Hafıza kaybı, nerede olduğunu şaşırma, anksiyete sorunları... Yaşlanma genellikle psikolojik ve bilişsel gerileme ile ilişkilendirilir. Bağırsak mikrobiyotası, beynin öğrenme ve ezberlemeye adanmış alanlarının (özellikle hipokampusun) gelişiminde önemli bir rol oynar. Bu olgudan yola çıkan bilim insanları, mikrobiyotanın yaşlanmasının bağırsak-beyin ekseni yoluyla bilişsel düşüşe yol açtığını iddia etmeye hazırlanıyorlar...

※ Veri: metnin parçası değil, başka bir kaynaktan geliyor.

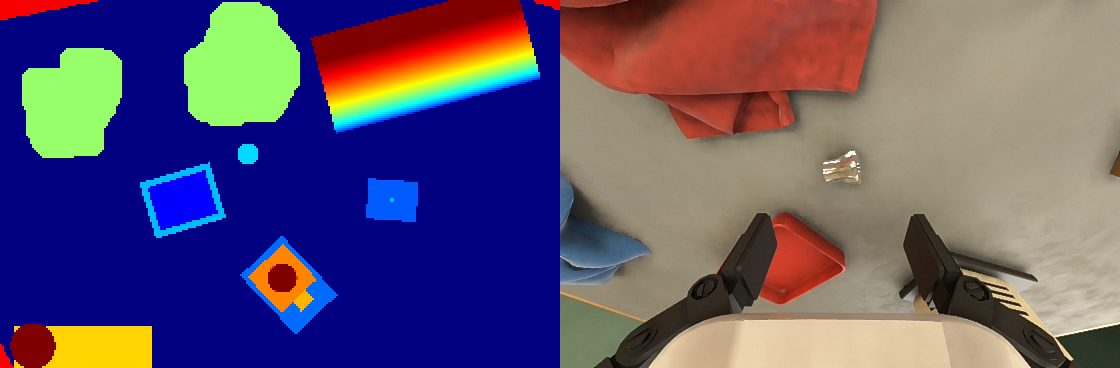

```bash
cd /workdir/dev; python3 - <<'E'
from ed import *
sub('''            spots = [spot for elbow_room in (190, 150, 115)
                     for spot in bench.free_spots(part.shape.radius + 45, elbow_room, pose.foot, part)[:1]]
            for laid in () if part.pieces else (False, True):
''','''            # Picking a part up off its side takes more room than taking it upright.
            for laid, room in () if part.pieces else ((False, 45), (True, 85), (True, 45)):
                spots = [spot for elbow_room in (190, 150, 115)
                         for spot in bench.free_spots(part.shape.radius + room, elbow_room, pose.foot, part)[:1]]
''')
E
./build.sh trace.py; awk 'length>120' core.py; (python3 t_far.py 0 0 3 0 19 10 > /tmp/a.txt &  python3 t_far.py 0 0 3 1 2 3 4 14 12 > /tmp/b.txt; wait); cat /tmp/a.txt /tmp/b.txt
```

Yaşlıymış gibi davranan genç fareler!
Bu hipotezi değerlendirmek isteyen araştırmacılar, ya aynı yaştaki türdeşlerin bağırsaklarından, ya yaşlı kemirgenlerin sindirim sisteminden alınan bakterileri naklettikleri yetişkin farelerin bağırsak mikrobiyotasını analiz ettiler. Bu fekal mikrobiyota nakli (FMN) sonunda, bakteri kompozisyonu aşağı yukarı aynı olsa da yaşlanmış mikrobiyotayı alan kemirgenlerde 4 bakteri cinsinin miktarı önemli ölçüde azalmıştı. Aynı farelerde, hipokampusta, öğrenme ve biliş gibi önemli beyin işlevlerinde rol alan birçok proteinin işleyiş şekli de değişmişti.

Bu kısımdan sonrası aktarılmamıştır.